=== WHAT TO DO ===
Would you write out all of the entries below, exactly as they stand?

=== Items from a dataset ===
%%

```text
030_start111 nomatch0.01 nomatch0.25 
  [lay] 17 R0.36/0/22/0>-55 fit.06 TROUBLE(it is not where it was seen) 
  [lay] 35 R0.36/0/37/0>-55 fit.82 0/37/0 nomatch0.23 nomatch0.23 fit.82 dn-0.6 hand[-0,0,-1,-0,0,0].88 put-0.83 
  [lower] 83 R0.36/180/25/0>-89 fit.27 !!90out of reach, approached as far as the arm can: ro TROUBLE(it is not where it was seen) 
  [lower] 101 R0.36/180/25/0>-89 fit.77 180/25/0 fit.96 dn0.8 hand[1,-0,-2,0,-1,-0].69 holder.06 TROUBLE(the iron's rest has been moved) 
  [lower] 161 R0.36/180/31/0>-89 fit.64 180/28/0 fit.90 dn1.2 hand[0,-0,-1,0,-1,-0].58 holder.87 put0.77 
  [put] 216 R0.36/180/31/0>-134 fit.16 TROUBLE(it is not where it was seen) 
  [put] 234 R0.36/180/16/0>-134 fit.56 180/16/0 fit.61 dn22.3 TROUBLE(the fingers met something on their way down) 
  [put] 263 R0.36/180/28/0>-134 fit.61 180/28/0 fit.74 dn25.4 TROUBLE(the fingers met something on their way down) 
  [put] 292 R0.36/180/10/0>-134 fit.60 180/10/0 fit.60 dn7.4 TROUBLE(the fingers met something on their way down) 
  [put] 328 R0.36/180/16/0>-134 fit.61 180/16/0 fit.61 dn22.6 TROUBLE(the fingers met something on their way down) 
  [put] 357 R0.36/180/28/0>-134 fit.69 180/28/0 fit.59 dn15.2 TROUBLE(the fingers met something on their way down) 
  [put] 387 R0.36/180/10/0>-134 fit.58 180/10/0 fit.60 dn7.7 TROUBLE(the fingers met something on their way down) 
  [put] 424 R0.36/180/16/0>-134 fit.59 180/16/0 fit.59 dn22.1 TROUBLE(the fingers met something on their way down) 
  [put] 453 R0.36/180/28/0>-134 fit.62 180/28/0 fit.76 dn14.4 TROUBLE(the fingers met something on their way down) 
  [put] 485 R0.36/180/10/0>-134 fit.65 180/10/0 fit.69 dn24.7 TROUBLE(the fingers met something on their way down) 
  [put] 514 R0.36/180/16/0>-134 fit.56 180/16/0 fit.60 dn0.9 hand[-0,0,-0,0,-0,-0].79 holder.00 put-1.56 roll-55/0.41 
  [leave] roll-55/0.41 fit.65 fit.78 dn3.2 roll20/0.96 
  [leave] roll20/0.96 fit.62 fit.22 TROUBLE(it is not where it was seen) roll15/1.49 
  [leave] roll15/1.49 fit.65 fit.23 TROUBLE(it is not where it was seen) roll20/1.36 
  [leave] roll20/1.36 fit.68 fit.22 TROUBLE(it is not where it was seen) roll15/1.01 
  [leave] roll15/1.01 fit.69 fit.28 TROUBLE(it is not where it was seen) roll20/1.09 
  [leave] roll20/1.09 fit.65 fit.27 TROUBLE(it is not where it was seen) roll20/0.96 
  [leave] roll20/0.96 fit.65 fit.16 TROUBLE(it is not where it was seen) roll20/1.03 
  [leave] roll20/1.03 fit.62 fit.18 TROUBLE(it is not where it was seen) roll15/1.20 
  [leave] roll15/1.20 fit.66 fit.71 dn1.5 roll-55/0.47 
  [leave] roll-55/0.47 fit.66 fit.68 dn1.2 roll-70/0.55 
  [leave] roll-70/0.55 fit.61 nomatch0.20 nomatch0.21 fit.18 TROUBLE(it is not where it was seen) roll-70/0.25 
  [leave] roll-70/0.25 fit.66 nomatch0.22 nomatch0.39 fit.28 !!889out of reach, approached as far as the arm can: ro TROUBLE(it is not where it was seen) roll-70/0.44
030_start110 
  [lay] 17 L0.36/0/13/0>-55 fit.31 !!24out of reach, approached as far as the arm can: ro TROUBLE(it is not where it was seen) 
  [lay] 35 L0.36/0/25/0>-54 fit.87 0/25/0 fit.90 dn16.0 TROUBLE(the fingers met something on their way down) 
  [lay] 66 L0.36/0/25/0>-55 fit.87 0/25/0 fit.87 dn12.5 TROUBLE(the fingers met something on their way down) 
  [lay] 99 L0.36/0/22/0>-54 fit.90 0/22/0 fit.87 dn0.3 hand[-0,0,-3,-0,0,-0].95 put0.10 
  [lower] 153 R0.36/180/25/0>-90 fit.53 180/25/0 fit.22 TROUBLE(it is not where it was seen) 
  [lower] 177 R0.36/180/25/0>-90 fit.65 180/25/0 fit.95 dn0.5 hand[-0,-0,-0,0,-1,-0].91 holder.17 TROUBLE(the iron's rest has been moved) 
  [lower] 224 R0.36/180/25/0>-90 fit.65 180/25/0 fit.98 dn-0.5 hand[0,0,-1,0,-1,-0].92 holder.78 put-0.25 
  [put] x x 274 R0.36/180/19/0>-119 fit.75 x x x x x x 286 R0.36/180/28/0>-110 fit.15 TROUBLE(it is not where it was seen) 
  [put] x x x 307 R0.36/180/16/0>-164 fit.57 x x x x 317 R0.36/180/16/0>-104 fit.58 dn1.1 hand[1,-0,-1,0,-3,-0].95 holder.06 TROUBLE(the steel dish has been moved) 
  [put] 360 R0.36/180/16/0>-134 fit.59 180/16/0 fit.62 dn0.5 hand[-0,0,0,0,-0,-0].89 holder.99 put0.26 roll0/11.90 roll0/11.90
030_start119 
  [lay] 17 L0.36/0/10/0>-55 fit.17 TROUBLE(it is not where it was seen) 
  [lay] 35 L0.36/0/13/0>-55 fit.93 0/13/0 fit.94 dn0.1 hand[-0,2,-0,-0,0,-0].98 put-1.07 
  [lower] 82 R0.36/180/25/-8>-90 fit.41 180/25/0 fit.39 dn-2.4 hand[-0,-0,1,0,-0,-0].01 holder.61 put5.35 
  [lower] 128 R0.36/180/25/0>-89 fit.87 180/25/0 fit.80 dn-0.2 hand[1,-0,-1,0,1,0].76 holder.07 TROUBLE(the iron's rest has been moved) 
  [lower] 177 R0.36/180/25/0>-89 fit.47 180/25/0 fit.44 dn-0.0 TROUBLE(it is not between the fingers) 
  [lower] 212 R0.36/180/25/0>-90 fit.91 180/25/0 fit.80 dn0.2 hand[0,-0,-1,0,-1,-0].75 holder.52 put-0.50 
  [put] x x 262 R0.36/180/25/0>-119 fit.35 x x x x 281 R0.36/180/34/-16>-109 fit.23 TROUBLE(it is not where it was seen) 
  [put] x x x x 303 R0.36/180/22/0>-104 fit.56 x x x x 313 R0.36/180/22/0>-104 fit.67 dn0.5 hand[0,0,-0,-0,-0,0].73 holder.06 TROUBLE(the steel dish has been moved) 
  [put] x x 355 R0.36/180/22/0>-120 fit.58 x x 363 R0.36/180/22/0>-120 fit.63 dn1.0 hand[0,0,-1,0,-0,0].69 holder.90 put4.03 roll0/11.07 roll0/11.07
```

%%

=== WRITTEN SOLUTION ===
```text
030_start111 nomatch0.01 nomatch0.25 
  [lay] 17 R0.36/0/22/0>-55 fit.06 TROUBLE(it is not where it was seen) 
  [lay] 35 R0.36/0/37/0>-55 fit.82 0/37/0 nomatch0.23 nomatch0.23 fit.82 dn-0.6 hand[-0,0,-1,-0,0,0].88 put-0.83 
  [lower] 83 R0.36/180/25/0>-89 fit.27 !!90out of reach, approached as far as the arm can: ro TROUBLE(it is not where it was seen) 
  [lower] 101 R0.36/180/25/0>-89 fit.77 180/25/0 fit.96 dn0.8 hand[1,-0,-2,0,-1,-0].69 holder.06 TROUBLE(the iron's rest has been moved) 
  [lower] 161 R0.36/180/31/0>-89 fit.64 180/28/0 fit.90 dn1.2 hand[0,-0,-1,0,-1,-0].58 holder.87 put0.77 
  [put] 216 R0.36/180/31/0>-134 fit.16 TROUBLE(it is not where it was seen) 
  [put] 234 R0.36/180/16/0>-134 fit.56 180/16/0 fit.61 dn22.3 TROUBLE(the fingers met something on their way down) 
  [put] 263 R0.36/180/28/0>-134 fit.61 180/28/0 fit.74 dn25.4 TROUBLE(the fingers met something on their way down) 
  [put] 292 R0.36/180/10/0>-134 fit.60 180/10/0 fit.60 dn7.4 TROUBLE(the fingers met something on their way down) 
  [put] 328 R0.36/180/16/0>-134 fit.61 180/16/0 fit.61 dn22.6 TROUBLE(the fingers met something on their way down) 
  [put] 357 R0.36/180/28/0>-134 fit.69 180/28/0 fit.59 dn15.2 TROUBLE(the fingers met something on their way down) 
  [put] 387 R0.36/180/10/0>-134 fit.58 180/10/0 fit.60 dn7.7 TROUBLE(the fingers met something on their way down) 
  [put] 424 R0.36/180/16/0>-134 fit.59 180/16/0 fit.59 dn22.1 TROUBLE(the fingers met something on their way down) 
  [put] 453 R0.36/180/28/0>-134 fit.62 180/28/0 fit.76 dn14.4 TROUBLE(the fingers met something on their way down) 
  [put] 485 R0.36/180/10/0>-134 fit.65 180/10/0 fit.69 dn24.7 TROUBLE(the fingers met something on their way down) 
  [put] 514 R0.36/180/16/0>-134 fit.56 180/16/0 fit.60 dn0.9 hand[-0,0,-0,0,-0,-0].79 holder.00 put-1.56 roll-55/0.41 
  [leave] roll-55/0.41 fit.65 fit.78 dn3.2 roll20/0.96 
  [leave] roll20/0.96 fit.62 fit.22 TROUBLE(it is not where it was seen) roll15/1.49 
  [leave] roll15/1.49 fit.65 fit.23 TROUBLE(it is not where it was seen) roll20/1.36 
  [leave] roll20/1.36 fit.68 fit.22 TROUBLE(it is not where it was seen) roll15/1.01 
  [leave] roll15/1.01 fit.69 fit.28 TROUBLE(it is not where it was seen) roll20/1.09 
  [leave] roll20/1.09 fit.65 fit.27 TROUBLE(it is not where it was seen) roll20/0.96 
  [leave] roll20/0.96 fit.65 fit.16 TROUBLE(it is not where it was seen) roll20/1.03 
  [leave] roll20/1.03 fit.62 fit.18 TROUBLE(it is not where it was seen) roll15/1.20 
  [leave] roll15/1.20 fit.66 fit.71 dn1.5 roll-55/0.47 
  [leave] roll-55/0.47 fit.66 fit.68 dn1.2 roll-70/0.55 
  [leave] roll-70/0.55 fit.61 nomatch0.20 nomatch0.21 fit.18 TROUBLE(it is not where it was seen) roll-70/0.25 
  [leave] roll-70/0.25 fit.66 nomatch0.22 nomatch0.39 fit.28 !!889out of reach, approached as far as the arm can: ro TROUBLE(it is not where it was seen) roll-70/0.44
030_start110 
  [lay] 17 L0.36/0/13/0>-55 fit.31 !!24out of reach, approached as far as the arm can: ro TROUBLE(it is not where it was seen) 
  [lay] 35 L0.36/0/25/0>-54 fit.87 0/25/0 fit.90 dn16.0 TROUBLE(the fingers met something on their way down) 
  [lay] 66 L0.36/0/25/0>-55 fit.87 0/25/0 fit.87 dn12.5 TROUBLE(the fingers met something on their way down) 
  [lay] 99 L0.36/0/22/0>-54 fit.90 0/22/0 fit.87 dn0.3 hand[-0,0,-3,-0,0,-0].95 put0.10 
  [lower] 153 R0.36/180/25/0>-90 fit.53 180/25/0 fit.22 TROUBLE(it is not where it was seen) 
  [lower] 177 R0.36/180/25/0>-90 fit.65 180/25/0 fit.95 dn0.5 hand[-0,-0,-0,0,-1,-0].91 holder.17 TROUBLE(the iron's rest has been moved) 
  [lower] 224 R0.36/180/25/0>-90 fit.65 180/25/0 fit.98 dn-0.5 hand[0,0,-1,0,-1,-0].92 holder.78 put-0.25 
  [put] x x 274 R0.36/180/19/0>-119 fit.75 x x x x x x 286 R0.36/180/28/0>-110 fit.15 TROUBLE(it is not where it was seen) 
  [put] x x x 307 R0.36/180/16/0>-164 fit.57 x x x x 317 R0.36/180/16/0>-104 fit.58 dn1.1 hand[1,-0,-1,0,-3,-0].95 holder.06 TROUBLE(the steel dish has been moved) 
  [put] 360 R0.36/180/16/0>-134 fit.59 180/16/0 fit.62 dn0.5 hand[-0,0,0,0,-0,-0].89 holder.99 put0.26 roll0/11.90 roll0/11.90
030_start119 
  [lay] 17 L0.36/0/10/0>-55 fit.17 TROUBLE(it is not where it was seen) 
  [lay] 35 L0.36/0/13/0>-55 fit.93 0/13/0 fit.94 dn0.1 hand[-0,2,-0,-0,0,-0].98 put-1.07 
  [lower] 82 R0.36/180/25/-8>-90 fit.41 180/25/0 fit.39 dn-2.4 hand[-0,-0,1,0,-0,-0].01 holder.61 put5.35 
  [lower] 128 R0.36/180/25/0>-89 fit.87 180/25/0 fit.80 dn-0.2 hand[1,-0,-1,0,1,0].76 holder.07 TROUBLE(the iron's rest has been moved) 
  [lower] 177 R0.36/180/25/0>-89 fit.47 180/25/0 fit.44 dn-0.0 TROUBLE(it is not between the fingers) 
  [lower] 212 R0.36/180/25/0>-90 fit.91 180/25/0 fit.80 dn0.2 hand[0,-0,-1,0,-1,-0].75 holder.52 put-0.50 
  [put] x x 262 R0.36/180/25/0>-119 fit.35 x x x x 281 R0.36/180/34/-16>-109 fit.23 TROUBLE(it is not where it was seen) 
  [put] x x x x 303 R0.36/180/22/0>-104 fit.56 x x x x 313 R0.36/180/22/0>-104 fit.67 dn0.5 hand[0,0,-0,-0,-0,0].73 holder.06 TROUBLE(the steel dish has been moved) 
  [put] x x 355 R0.36/180/22/0>-120 fit.58 x x 363 R0.36/180/22/0>-120 fit.63 dn1.0 hand[0,0,-1,0,-0,0].69 holder.90 put4.03 roll0/11.07 roll0/11.07
```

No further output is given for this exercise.